Z Wikiźródeł, wolnej biblioteki
Ta strona została uwierzytelniona.

— Masz waćpan pozwolenie widzenia się z nim? spytała.
— Ile razy chcę.
— Zaprowadzisz mnie, a sam zostaniesz... ja z nim pomówię.
— Pani? rzekł zdziwiony stolnik.
— Tak, ja; powiesz, że baba najpewniéj sobie rady nie da. No! spróbujemy, zobaczymy. Ja po obiedzie pojadę.... ale o tém nikomu ani słowa.
Cieszym zamilkł.
W popołudniowéj godzinie, chodził po izbie więziennéj Czokołd, przemyślając może o ucieczce z niéj, bo po cichu ściany i sąsiednie drzwi badał, gdy koło drzwi klucz chodzić zaczął, otwarły się szeroko, z razu nikogo nie dostrzegł, potém czarny kwef i starościnę. Tego zjawiska nigdy się w życiu nie spodziewał. Stanął też osłupiały z razu, wstrząśnięty, zdziwiony.
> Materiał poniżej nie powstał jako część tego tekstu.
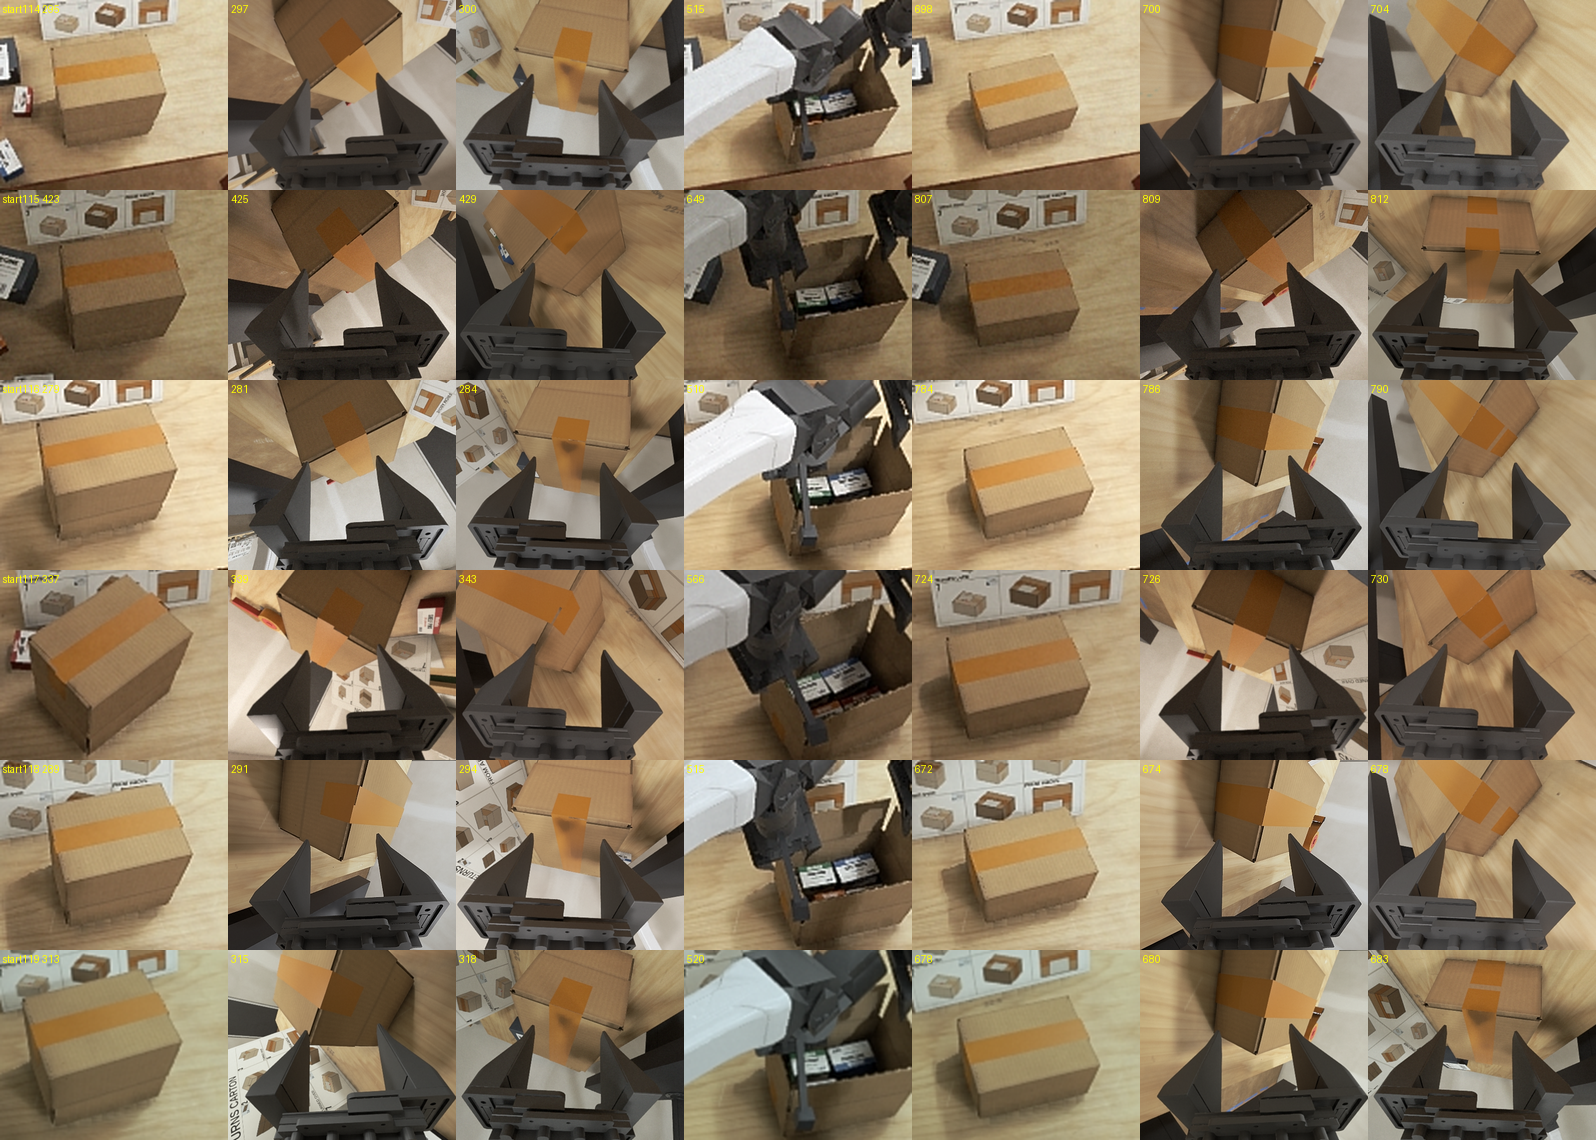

Za starościną powoli zamknęły się drzwi, jak widmo wstrzymała się w progu, kwef z wolne białą ręką podniosła i ukazała mu znaną dobrze twarz bladą, zmęczoną, cierpiącą a dumną, i owe oczy czarne, co duszę wypaliły.... Wzruszenie Czokołda odbiło się na kobiecie, wargi jéj drżały.
— Pani? tu? rzekł przychodząc do siebie więzień: tu! u mnie!
— Nie zapominaj waćpan, że jako matka i babka przychodzę, odpowiedziała starościna.
Obejrzała się.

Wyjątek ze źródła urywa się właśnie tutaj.